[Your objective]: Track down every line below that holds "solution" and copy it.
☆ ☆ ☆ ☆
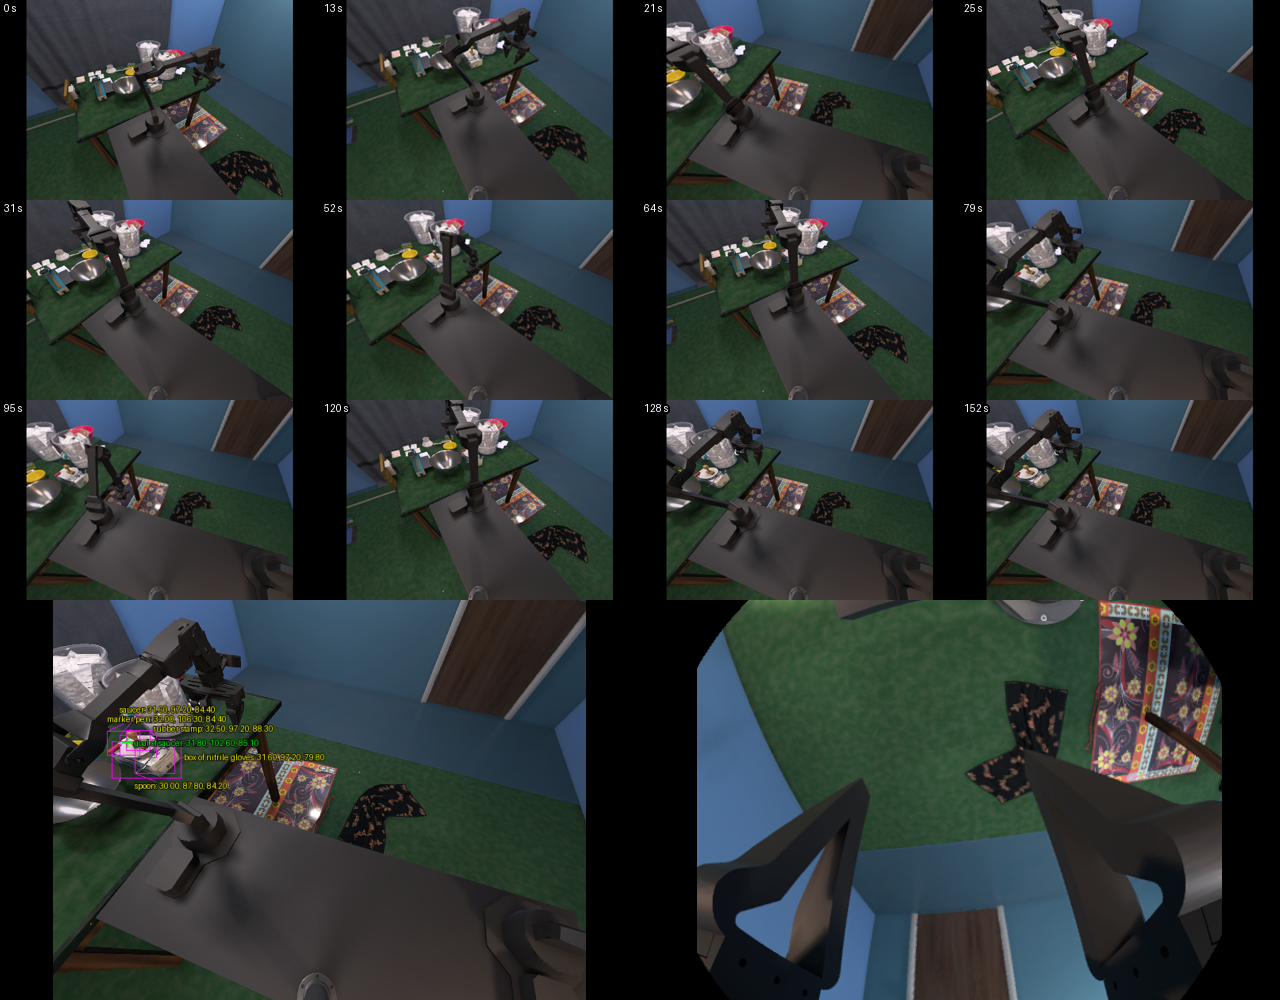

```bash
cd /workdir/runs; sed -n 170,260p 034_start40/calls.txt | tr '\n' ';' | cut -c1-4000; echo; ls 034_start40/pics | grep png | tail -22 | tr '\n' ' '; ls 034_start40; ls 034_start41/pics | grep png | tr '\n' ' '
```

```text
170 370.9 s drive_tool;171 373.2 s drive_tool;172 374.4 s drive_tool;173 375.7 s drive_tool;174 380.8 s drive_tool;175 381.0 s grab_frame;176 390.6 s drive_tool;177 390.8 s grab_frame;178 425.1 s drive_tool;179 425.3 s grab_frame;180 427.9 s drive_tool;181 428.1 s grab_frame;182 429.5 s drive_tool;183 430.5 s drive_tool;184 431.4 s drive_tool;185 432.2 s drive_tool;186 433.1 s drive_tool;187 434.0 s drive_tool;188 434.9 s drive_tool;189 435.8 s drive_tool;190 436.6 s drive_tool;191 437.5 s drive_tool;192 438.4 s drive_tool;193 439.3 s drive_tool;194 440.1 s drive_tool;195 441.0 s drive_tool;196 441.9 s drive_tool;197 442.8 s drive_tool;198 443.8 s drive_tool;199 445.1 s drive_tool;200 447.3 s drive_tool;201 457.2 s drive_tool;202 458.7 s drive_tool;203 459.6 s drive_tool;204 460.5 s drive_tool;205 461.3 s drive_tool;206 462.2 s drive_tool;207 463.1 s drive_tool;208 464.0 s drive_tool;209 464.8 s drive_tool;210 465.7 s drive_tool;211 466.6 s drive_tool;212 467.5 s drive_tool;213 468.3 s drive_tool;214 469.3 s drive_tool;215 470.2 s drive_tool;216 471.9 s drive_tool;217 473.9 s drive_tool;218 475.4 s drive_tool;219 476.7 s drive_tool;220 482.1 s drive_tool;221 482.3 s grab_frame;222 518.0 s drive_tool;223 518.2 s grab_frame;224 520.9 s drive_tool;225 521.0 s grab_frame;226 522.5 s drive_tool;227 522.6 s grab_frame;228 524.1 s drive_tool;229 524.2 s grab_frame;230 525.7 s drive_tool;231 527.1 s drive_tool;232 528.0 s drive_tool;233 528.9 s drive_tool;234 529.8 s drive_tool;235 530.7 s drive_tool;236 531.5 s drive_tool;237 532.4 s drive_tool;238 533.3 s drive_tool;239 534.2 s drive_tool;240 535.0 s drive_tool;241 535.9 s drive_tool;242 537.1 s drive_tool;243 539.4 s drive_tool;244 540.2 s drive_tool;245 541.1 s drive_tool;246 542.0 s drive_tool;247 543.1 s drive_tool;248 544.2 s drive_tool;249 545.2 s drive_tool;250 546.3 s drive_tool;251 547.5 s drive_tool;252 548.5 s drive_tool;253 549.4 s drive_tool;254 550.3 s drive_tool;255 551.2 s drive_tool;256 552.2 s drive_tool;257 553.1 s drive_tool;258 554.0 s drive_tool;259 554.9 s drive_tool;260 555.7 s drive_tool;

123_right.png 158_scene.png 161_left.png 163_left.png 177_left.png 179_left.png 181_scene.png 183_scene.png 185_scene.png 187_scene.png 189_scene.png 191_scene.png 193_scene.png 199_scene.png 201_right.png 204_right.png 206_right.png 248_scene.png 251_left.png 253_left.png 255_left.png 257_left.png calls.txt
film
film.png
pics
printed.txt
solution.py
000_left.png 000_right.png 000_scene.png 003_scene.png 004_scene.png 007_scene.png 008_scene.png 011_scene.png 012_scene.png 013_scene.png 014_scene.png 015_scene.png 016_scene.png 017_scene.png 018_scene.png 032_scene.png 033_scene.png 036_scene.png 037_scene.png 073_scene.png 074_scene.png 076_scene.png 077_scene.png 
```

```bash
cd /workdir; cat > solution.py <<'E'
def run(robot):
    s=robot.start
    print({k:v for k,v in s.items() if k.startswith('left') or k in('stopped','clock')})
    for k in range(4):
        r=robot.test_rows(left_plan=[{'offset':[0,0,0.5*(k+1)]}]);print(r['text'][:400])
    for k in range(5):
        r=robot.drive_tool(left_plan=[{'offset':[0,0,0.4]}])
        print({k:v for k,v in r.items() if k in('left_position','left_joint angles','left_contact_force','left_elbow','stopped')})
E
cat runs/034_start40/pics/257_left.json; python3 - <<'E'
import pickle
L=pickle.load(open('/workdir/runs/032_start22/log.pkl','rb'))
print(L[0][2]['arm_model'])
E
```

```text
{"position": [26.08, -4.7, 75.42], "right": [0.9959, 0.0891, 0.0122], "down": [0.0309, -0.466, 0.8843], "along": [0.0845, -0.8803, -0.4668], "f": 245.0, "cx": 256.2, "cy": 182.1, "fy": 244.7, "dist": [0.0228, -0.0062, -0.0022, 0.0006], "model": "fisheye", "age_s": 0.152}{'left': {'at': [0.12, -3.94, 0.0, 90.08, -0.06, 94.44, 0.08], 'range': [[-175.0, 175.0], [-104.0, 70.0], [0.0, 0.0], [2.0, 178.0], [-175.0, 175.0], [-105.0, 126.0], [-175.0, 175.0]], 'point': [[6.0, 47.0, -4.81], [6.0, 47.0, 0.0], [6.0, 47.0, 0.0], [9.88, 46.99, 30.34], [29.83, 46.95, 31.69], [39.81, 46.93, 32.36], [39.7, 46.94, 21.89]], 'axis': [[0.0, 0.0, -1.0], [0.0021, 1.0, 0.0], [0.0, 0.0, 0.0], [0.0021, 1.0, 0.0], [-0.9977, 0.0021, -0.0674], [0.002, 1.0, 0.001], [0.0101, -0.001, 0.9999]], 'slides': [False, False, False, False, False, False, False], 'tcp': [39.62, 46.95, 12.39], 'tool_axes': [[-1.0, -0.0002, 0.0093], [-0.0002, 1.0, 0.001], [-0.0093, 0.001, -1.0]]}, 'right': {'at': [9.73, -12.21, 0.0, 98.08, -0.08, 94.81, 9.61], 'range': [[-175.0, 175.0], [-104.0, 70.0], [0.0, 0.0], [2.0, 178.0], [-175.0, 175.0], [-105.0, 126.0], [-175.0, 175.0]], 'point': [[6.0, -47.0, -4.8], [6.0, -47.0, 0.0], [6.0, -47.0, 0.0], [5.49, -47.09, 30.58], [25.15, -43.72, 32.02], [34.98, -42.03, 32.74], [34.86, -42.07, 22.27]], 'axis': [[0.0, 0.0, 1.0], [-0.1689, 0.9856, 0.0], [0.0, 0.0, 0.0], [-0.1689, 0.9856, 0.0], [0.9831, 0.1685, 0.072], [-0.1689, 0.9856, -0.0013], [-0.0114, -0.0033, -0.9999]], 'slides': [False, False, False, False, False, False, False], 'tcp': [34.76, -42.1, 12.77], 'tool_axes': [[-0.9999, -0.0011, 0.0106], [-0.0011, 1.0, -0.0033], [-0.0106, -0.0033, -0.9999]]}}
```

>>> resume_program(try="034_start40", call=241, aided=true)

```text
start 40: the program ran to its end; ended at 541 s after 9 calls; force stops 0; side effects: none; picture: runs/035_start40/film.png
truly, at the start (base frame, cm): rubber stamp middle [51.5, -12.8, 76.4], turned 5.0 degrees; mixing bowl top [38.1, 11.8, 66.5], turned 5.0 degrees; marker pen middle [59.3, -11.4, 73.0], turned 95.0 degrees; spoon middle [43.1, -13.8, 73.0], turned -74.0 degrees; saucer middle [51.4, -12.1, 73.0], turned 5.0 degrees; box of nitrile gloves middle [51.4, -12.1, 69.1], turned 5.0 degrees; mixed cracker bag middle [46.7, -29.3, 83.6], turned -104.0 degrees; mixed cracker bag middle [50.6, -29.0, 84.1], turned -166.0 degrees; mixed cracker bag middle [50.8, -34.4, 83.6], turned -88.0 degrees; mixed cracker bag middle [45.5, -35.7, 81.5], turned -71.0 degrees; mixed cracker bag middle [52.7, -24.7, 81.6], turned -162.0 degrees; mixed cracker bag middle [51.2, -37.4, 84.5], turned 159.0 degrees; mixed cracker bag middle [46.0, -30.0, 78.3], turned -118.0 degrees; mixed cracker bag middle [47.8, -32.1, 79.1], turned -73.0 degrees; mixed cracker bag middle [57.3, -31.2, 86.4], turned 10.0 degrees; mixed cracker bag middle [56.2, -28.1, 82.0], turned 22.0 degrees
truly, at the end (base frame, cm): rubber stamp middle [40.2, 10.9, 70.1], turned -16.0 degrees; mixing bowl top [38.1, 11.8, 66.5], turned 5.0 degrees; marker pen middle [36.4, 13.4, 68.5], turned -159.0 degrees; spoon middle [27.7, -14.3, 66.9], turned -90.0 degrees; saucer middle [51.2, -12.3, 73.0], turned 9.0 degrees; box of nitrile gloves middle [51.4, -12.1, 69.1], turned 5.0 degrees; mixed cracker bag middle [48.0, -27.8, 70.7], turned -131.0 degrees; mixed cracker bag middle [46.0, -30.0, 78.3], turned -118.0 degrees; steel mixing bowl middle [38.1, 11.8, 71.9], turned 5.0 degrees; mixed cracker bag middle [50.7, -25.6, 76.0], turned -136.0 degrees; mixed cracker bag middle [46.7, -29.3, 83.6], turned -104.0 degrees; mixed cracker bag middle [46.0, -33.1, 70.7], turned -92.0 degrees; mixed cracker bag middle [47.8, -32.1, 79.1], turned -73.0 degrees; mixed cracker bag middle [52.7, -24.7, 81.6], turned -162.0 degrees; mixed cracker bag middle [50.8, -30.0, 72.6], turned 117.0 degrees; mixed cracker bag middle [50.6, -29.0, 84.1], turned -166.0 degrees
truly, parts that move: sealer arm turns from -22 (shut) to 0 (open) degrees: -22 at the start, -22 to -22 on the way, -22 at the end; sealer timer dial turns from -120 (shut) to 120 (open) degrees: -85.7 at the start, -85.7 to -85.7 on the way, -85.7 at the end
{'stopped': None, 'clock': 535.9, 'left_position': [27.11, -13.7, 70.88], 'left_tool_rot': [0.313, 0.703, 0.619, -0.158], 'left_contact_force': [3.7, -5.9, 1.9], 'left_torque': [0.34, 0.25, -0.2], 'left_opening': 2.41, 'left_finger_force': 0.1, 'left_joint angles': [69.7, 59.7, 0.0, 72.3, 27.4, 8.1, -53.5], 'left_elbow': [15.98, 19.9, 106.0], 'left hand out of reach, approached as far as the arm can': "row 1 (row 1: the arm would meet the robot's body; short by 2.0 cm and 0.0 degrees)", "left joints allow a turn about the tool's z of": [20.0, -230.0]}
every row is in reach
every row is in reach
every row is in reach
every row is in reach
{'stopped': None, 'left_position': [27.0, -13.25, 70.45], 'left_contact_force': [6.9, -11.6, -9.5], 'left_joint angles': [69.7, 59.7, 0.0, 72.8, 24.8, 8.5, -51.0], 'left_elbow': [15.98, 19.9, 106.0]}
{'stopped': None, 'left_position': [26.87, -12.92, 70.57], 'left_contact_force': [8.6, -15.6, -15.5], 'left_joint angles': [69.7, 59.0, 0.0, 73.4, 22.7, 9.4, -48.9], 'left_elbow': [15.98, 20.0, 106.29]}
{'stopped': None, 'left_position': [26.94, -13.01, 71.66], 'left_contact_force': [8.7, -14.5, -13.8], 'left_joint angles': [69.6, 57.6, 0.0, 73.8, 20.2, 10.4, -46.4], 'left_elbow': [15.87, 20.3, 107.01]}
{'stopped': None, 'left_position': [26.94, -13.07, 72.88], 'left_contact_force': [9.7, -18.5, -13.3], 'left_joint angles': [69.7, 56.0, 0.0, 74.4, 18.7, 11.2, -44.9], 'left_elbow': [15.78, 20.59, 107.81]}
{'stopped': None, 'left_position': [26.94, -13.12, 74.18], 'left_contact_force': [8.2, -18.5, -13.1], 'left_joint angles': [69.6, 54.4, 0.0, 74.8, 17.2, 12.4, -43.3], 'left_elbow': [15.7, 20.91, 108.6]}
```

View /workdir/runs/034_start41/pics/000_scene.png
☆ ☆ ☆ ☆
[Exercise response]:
solution.py
cd /workdir; cat > solution.py <<'E'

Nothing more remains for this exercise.